Весной, когда облака поднимутся над степью, а на дорогах машины потянут пыльные хвосты, Летчик уезжал на Горький.
За год до его смерти (он болел астмой), лет в шестнадцать, я жил у Летчика на Горьком. Завез меня на колодец отец, он первое лето работал на техпомощи-летучке. Это был старый «ЗИС» с фанерной будкой вместо кузова; в ней даже станок стоял, детали точить, в ней же склад запчастей и газовые баллоны для автогена. Отец оставил меня на Горьком, прослышав в пути о бруцеллезе в отаре у чабана, к которому он ехал устанавливать водный насос.
Внутри было застелено кошмами, в одном углу — горкой старые стеганые одеяла и подушки с пестрыми ситцевыми наволочками, в другом светится желтой шкалой, потрескивает и поет комаром деревянный ящик, приемник «Родина»; выпускали тогда приемники на аккумуляторах для села. В нишах — посуда, набитые мешочки с крупами подвешены к матице.
Летчик выключил приемник, показал, — дескать, отдыхай. Я сел спиной к стене, Летчик полил мне над тазом, подал полотенце, а затем подал стакан с чаем и вышел. Я понял, почему он оставил меня, когда вышел следом: он услышал машину. Далеко в степи катил клубочек; он исчезал в провалах оврагов, выкатывался, повисал на увалах и вновь исчезал, огибая выпиравшие из недр углы гранитов. Степь играла машиной, как камешком, но та упорно правила на колодец. Когда донеслось легонькое, пчелиное жужжание, я осознал, что прежде машины не было слышно, и подивился чутью Летчика.
Между тем клубочек на склоне ближнего увала вырос в пыльный ком, я увидел, что в глубине его два цементовоза. Они шли, как спаренные.

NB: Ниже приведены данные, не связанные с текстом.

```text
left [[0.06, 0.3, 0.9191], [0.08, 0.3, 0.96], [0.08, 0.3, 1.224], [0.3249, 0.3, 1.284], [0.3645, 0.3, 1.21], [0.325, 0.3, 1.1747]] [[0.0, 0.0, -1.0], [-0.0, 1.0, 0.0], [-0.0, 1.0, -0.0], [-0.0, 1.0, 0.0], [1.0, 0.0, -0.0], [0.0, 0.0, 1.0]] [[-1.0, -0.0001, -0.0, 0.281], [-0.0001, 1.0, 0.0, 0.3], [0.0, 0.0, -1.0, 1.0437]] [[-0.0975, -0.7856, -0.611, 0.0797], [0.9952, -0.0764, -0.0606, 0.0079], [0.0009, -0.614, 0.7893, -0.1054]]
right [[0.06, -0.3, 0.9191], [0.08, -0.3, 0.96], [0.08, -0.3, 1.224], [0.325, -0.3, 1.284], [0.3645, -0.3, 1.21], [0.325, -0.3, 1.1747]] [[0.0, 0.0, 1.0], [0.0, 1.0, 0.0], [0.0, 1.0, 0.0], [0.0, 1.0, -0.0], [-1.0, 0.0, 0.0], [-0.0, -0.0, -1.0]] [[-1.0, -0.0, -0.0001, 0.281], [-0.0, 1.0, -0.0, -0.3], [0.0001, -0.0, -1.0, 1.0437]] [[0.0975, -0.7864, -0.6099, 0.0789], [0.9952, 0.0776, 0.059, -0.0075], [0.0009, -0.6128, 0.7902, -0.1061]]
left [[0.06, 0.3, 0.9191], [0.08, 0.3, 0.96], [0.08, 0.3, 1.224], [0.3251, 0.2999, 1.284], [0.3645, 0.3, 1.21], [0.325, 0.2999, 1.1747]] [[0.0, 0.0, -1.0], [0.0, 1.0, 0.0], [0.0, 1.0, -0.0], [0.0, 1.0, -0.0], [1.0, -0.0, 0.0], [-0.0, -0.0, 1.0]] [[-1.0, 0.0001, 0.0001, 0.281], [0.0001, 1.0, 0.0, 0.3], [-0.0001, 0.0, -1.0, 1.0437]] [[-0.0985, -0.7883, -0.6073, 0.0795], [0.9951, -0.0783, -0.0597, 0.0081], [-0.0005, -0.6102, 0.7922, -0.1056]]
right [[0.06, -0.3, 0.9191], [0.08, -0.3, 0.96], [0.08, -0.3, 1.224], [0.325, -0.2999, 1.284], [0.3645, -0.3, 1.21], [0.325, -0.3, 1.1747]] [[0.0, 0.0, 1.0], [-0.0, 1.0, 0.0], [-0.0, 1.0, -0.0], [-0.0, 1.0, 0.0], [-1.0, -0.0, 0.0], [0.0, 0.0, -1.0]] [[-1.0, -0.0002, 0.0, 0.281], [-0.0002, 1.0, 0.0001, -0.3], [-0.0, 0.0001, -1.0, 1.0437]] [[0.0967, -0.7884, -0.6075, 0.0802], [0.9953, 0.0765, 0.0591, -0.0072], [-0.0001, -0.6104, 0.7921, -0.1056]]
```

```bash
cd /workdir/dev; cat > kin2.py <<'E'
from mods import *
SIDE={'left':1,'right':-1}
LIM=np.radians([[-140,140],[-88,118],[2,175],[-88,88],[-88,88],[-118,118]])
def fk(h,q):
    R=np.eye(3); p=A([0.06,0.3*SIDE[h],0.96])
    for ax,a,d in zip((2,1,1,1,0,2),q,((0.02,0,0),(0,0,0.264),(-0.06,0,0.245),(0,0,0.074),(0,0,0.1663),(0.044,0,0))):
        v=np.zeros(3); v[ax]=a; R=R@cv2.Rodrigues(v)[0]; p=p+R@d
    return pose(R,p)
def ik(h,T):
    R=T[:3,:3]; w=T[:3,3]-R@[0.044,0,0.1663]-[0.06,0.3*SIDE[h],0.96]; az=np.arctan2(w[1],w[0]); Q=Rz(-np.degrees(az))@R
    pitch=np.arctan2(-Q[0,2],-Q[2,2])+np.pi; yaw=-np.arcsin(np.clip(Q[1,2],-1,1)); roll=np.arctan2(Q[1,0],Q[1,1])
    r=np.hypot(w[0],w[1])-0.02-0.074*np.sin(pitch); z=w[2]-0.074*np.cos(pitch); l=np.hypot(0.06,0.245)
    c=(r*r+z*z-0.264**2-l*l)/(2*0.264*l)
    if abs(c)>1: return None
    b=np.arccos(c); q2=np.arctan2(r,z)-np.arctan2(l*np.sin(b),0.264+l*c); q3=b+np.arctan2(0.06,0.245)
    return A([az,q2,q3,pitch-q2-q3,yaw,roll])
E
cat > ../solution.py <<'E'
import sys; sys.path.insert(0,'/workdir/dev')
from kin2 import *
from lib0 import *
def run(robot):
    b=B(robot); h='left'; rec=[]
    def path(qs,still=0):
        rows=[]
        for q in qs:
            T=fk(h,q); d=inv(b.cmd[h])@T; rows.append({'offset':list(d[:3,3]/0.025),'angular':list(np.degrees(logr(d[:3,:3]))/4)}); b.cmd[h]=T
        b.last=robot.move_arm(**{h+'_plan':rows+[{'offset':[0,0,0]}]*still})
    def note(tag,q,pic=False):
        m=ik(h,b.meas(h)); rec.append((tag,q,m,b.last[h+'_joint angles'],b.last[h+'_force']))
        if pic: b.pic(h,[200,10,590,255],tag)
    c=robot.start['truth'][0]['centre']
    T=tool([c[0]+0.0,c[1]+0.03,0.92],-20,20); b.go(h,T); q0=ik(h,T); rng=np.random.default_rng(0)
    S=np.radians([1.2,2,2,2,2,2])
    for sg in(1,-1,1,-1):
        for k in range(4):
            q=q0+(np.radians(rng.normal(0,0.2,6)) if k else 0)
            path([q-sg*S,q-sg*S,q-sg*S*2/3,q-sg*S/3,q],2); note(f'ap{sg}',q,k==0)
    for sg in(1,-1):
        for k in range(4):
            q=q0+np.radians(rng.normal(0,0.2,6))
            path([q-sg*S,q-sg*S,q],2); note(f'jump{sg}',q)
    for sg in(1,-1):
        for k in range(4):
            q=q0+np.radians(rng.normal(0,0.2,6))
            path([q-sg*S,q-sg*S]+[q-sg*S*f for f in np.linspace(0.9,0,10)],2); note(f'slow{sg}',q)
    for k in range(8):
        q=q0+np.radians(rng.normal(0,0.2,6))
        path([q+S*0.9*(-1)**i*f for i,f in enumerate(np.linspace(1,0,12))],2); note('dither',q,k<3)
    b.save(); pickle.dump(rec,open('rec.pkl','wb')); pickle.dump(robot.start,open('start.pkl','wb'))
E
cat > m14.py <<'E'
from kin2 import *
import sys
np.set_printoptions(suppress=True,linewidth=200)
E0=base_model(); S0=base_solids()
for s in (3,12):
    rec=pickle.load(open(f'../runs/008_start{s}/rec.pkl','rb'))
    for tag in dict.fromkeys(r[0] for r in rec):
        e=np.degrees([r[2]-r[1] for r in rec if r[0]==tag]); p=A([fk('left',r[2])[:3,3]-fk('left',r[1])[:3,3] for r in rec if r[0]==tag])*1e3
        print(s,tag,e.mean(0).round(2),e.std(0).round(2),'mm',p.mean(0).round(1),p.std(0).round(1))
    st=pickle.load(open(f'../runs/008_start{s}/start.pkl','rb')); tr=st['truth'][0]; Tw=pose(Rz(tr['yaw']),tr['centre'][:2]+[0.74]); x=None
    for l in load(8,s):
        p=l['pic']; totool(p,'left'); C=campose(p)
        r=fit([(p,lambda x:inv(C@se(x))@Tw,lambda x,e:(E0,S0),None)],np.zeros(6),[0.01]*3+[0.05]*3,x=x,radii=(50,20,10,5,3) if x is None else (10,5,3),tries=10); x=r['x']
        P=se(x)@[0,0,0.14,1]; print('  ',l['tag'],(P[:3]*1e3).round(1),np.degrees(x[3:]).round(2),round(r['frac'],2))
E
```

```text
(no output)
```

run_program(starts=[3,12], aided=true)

Цементовозы налетели с гулом, волоча свои огромные, как дирижабли, сигары. Разом стали, качнувшись и осев, обдали нас духом горячего железа. Разом же выскочили шоферы, оба черные, худые, в черных, до колен сатиновых трусах. Пожали мне руку:
— Здоров! На Горький колодец метили — попали?
Один остался со мной, говоря:
— Идем на Мангышлак! Тут у вас как на улице, а на Устюрте стал — хана, никто не найдет. Только парой ходим. А ты чего тут, сынок?